The World Bank’s Sourcebook on the foundations of social protection delivery systems is a substantial document, but it’s a bit of a curate’s egg: while some parts of it are excellent, others should be avoided. ‘Social protection’ mainly refers to benefits; it seems to take in social work – part of the same process only in some countries – but doesn’t apparently extend to medical care, and social care for older people is largely dismissed in a page (half on page 254, half on 264-5). The text is based around a seven-stage process of application and service delivery, shown in the graphic.
I wasn’t convinced at the outset that this was an ideal way to explain how the process of administering benefits and services was translated into practice; that’s partly because they’ve opted not to use or even refer to some well-established literature about claiming, and partly because the labels they use don’t quite capture what they intend to refer to. ‘Outreach’ is about how the intended population is identified, and becomes aware of services prior to claiming; ‘registration’ is mainly about basic documentation; ‘onboarding’ is induction. These stages aren’t necessarily sequential; many services apply eligibility criteria as a part of acquiring information about the population, and needs assessments are sometimes done to winnow out initial enrolment. (I think the point is made for me in chapters 7 and 8, which have to track backwards to get a view about information, contact, referral and verification.)

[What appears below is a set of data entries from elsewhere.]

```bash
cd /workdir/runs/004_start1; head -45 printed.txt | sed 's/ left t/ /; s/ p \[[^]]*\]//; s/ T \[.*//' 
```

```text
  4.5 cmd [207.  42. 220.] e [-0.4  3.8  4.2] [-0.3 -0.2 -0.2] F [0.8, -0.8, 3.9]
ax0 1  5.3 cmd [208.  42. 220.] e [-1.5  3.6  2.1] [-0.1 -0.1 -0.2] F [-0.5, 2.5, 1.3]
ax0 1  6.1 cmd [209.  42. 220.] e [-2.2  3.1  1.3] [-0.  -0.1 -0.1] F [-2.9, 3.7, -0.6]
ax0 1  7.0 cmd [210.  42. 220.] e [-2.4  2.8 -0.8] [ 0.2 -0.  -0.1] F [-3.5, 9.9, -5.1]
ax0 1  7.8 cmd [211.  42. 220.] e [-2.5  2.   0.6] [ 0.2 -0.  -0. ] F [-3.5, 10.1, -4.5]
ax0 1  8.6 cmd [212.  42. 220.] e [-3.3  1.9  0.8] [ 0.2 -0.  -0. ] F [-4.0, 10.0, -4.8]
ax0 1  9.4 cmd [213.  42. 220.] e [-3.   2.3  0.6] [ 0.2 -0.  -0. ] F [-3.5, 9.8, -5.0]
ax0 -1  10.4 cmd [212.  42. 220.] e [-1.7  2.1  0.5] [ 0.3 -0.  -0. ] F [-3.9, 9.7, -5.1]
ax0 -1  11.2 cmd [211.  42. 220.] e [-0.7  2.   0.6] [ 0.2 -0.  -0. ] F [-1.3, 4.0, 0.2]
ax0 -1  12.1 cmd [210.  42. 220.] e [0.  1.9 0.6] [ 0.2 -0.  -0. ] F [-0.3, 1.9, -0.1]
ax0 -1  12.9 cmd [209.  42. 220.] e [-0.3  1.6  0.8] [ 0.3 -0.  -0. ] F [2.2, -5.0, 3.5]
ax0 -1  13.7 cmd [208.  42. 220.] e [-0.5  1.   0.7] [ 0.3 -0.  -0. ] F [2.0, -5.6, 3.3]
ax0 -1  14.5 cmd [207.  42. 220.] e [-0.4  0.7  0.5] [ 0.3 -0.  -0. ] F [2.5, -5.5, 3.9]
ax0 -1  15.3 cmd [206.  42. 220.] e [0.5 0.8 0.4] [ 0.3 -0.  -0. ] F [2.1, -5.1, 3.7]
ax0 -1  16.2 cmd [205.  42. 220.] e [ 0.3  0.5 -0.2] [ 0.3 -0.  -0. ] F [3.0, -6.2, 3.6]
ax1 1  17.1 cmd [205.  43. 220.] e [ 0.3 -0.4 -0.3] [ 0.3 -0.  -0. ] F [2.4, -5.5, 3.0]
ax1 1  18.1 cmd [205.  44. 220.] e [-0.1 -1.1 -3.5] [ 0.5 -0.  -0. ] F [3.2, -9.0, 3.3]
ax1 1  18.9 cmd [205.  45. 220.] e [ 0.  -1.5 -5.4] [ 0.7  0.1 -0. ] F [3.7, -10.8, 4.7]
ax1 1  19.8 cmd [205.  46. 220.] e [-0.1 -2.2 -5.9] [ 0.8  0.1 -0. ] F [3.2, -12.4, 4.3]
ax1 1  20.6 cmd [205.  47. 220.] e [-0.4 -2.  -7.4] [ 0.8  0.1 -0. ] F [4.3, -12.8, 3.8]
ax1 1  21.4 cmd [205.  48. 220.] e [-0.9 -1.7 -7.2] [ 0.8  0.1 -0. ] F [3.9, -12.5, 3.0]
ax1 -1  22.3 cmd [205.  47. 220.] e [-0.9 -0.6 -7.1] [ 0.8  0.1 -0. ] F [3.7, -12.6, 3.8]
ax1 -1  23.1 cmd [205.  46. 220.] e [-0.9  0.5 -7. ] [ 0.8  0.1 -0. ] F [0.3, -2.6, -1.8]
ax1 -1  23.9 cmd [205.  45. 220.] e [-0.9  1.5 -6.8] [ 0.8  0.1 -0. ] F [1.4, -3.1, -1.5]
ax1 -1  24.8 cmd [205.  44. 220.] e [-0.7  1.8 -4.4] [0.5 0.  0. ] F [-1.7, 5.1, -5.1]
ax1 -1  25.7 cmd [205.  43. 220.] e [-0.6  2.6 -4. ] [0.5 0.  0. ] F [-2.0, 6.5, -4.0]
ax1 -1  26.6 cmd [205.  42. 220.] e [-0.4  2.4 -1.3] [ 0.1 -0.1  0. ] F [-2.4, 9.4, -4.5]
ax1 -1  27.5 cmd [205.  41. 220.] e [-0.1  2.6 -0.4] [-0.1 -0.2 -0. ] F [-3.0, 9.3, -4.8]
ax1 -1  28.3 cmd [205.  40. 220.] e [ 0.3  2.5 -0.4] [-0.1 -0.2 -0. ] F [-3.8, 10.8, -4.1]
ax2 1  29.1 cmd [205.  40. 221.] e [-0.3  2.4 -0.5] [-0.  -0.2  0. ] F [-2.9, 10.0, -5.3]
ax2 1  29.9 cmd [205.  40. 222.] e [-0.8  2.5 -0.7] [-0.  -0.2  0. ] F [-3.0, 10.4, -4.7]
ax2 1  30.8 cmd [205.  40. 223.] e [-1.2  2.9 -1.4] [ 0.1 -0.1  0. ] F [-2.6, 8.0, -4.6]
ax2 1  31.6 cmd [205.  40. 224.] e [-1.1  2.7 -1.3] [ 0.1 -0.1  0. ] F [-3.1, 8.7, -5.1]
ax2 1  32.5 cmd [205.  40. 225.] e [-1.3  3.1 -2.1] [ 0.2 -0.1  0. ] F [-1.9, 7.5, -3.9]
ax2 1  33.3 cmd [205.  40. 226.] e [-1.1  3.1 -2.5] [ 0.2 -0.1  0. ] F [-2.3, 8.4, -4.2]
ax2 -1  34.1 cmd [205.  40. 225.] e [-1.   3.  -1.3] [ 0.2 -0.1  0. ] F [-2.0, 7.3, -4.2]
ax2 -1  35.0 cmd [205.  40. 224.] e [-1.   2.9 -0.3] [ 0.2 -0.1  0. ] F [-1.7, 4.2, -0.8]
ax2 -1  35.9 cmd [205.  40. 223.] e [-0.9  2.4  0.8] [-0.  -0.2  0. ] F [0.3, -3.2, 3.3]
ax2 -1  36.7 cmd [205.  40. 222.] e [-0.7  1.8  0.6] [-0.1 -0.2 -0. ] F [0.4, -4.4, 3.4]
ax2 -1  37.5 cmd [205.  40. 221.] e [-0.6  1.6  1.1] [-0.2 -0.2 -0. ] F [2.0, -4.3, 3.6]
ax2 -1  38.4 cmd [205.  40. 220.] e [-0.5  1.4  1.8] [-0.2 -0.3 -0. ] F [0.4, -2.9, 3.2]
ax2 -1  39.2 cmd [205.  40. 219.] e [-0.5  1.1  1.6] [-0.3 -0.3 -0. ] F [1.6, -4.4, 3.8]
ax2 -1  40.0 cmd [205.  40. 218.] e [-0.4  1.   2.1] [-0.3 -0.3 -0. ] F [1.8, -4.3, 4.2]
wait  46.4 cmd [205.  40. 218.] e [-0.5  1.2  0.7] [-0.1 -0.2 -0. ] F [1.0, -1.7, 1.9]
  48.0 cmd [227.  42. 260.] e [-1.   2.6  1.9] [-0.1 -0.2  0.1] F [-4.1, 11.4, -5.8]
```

Despite those reservations, I warmed to the model as the book went on, because it does at least give shape and structure to discussion of the issues. It may be particularly useful for some of the advocates of Basic Income to consider: any viable Basic Income scheme still has to negotiate issues relating to documentation, identity, addresses, banking, how updates and corrections are made, and such like. This is the first document I’ve seen in an age which engages with that kind of issue.
There are, however, some problems with the way that the questions are explored, and arguably they reflect the agenda that the authors are implicitly following, much of which assumes that shiny new IT contracts and commissioning are the way to go. I suspect that some readers will have strong reservations about the criteria the authors of this report set for schemes for disability assessment, which need to be ‘valid, reliable, transparent and standardized’ (p 107) rather than being, if it’s not too wild a leap of the imagination, personal, dignified, expert or sensitive to complexities. The report promotes a sizeable range of approaches using digital tech, but the detailed coverage is fairly casual about many of the familiar problems that relate to reliance on such approaches – the obstacles the technology presents to claimants, the difficulty of determining whether their personal circumstances fit the boxes that people are offered, the role of the officials administering the system (most are not ‘caseworkers’ – a bureaucratic division of labour is more common), and the role of intermediaries. It doesn’t consider, with the main exception of enforcing conditionality, the possibility of using existing institutions such as schools and hospitals as the base for service delivery.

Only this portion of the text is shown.